Based on here: Is the refutation of the following claim correct? I'm trying to see if I understand antkam correctly and if antkam is right.
Claim:
It is possible to have $F_{i}(t)$s be unknown CDFs and $G_{i}(t)$s be known pdfs s.t.
$$F_{1}'(t)=\dfrac{G_{1}(t)}{(1-F_{2})F_{3}}$$ $$F_{2}'(t)=\dfrac{G_{2}(t)}{(1-F_{3})F_{1}}$$ $$F_{3}'(t)=\dfrac{G_{3}(t)}{(1-F_{1})F_{2}}$$
Refutation:
We must have all denominators less than 1 or all denominators equal to 1.

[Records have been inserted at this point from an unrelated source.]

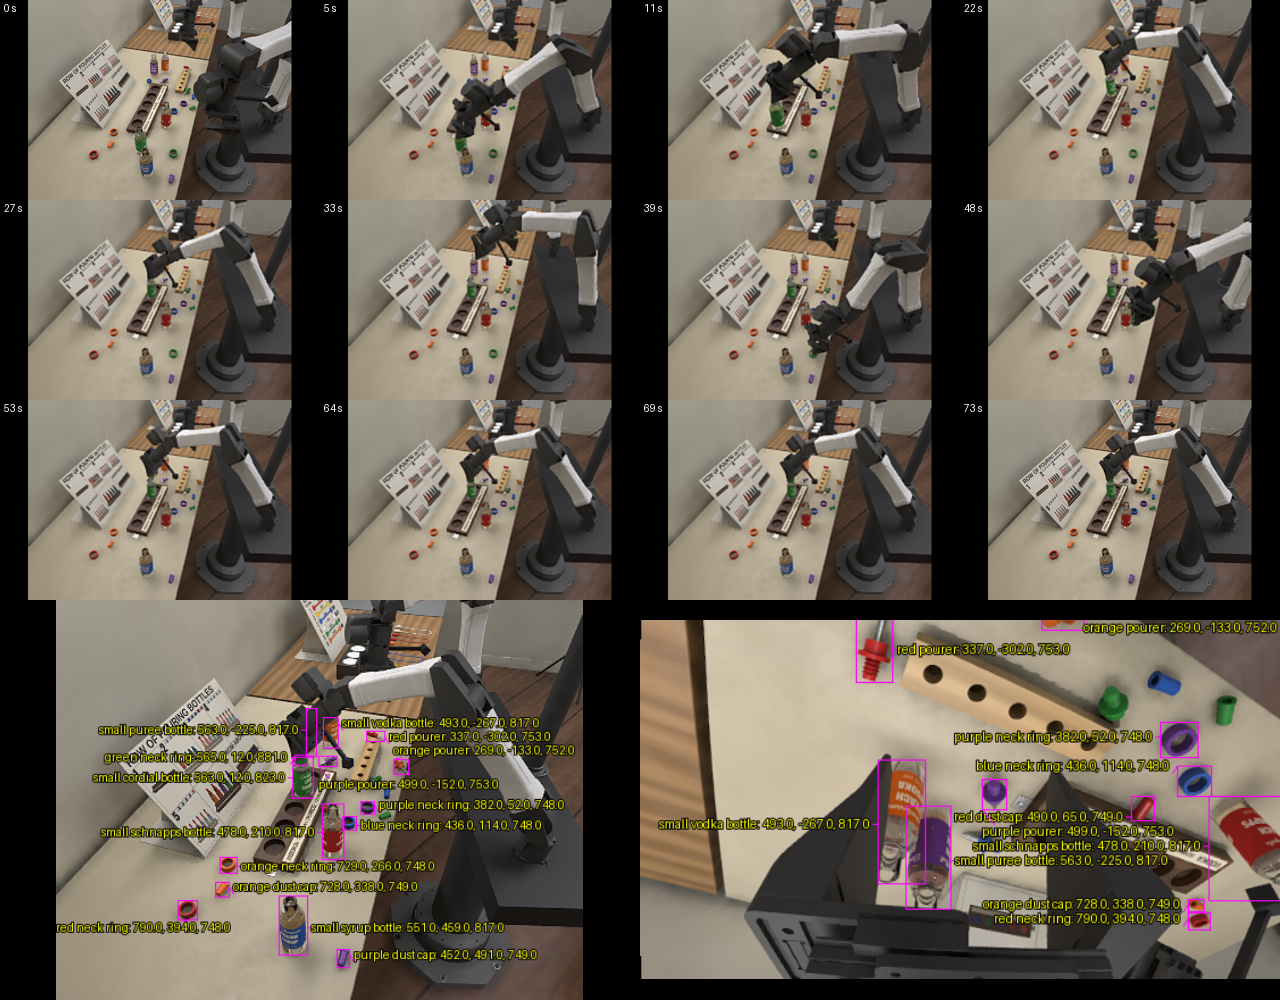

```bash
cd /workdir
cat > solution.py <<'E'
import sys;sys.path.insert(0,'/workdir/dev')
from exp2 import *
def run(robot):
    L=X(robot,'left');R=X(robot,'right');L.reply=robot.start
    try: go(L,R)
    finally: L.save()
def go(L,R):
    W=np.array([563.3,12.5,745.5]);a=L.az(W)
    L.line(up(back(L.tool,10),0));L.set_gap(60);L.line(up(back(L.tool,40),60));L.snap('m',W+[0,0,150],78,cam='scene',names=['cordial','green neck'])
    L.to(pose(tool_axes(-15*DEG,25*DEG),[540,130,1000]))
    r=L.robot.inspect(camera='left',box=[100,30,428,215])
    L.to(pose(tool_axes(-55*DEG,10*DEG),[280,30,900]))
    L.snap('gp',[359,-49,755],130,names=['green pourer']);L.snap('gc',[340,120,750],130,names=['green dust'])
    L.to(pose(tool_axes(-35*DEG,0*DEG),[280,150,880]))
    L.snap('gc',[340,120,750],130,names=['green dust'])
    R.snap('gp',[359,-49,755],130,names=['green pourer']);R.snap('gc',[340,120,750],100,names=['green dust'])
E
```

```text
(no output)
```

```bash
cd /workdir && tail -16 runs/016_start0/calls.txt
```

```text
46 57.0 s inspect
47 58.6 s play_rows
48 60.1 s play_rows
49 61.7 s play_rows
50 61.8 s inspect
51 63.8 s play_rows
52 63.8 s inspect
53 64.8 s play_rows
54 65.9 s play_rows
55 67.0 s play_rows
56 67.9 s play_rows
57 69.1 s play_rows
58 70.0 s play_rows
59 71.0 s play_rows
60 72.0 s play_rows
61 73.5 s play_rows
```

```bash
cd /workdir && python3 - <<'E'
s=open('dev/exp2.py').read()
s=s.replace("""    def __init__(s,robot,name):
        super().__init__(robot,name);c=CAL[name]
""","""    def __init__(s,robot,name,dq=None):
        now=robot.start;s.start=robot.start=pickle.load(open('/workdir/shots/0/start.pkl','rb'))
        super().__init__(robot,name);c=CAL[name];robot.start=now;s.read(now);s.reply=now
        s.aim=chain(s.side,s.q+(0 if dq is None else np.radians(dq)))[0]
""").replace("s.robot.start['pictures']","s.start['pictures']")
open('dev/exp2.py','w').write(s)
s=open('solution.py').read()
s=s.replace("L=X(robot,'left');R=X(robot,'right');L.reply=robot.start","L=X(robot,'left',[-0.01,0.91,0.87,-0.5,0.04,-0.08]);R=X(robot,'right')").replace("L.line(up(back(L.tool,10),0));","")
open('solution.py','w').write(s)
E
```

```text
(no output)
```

We rule out the latter because this contradicts the non-decreasing property of CDFs. It remains to rule out the former.
$$\frac{G_{1}(t)}{(1-F_{2})F_{3}} > G_{1}(t) \iff G_1(t) = 0 \iff 1 = (1-F_{2})F_{3}$$
We cannot have that $$\int_{\mathbb R} \dfrac{G_{1}(t)}{(1-F_{2})F_{3}} dt > \int_{\mathbb R} G_{1}(t) dt$$ because $$1 = \int_{\mathbb R} \dfrac{G_{1}(t)}{(1-F_{2})F_{3}} dt = \int_{\mathbb R} G_{1}(t) dt $$, but we do have that from 3 and because here.
For #1, must we? If $F_3(t_a) = 1$, then I was thinking $G_2(t_a) = 0$?
For #2, what if the union of such t's has measure zero? Do we need to use Lebesgue measure?
Yes. Suppose that $F_3(a) = 1$; then (as you noted in the comments here) $G_2(a) = 0$ in order to have any hope of these equations making sense. In fact, this implies that $F_3(t) = 1$ and $G_2(t) = 0$ for all $t \geq a$. Having $G_2(t) = 0$ on $[a, \infty)$ implies that $F_2(t) = 1$ on $[a, \infty)$ since we must have $\lim_{t \to \infty} F_2(t) = 1$ and $F_2(t) - F_2(a) = \int_a^t G_2(s) \, \textrm d s$. Then we repeat the above argument to show that $F_2(t) = 1$ on $[a, \infty)$ implies that $F_1(t) = 1$ on $[a, \infty)$.
If by "such $t$'s" you mean $\{t :F_i(t) = 1\}$, then this set is either empty or of infinite measure. Since $F_i(t)$ is a nondecreasing function bounded above by $1$, then $F_i(a) = 1$ implies that $F_i(t) = 1$ for all $t \geq a$.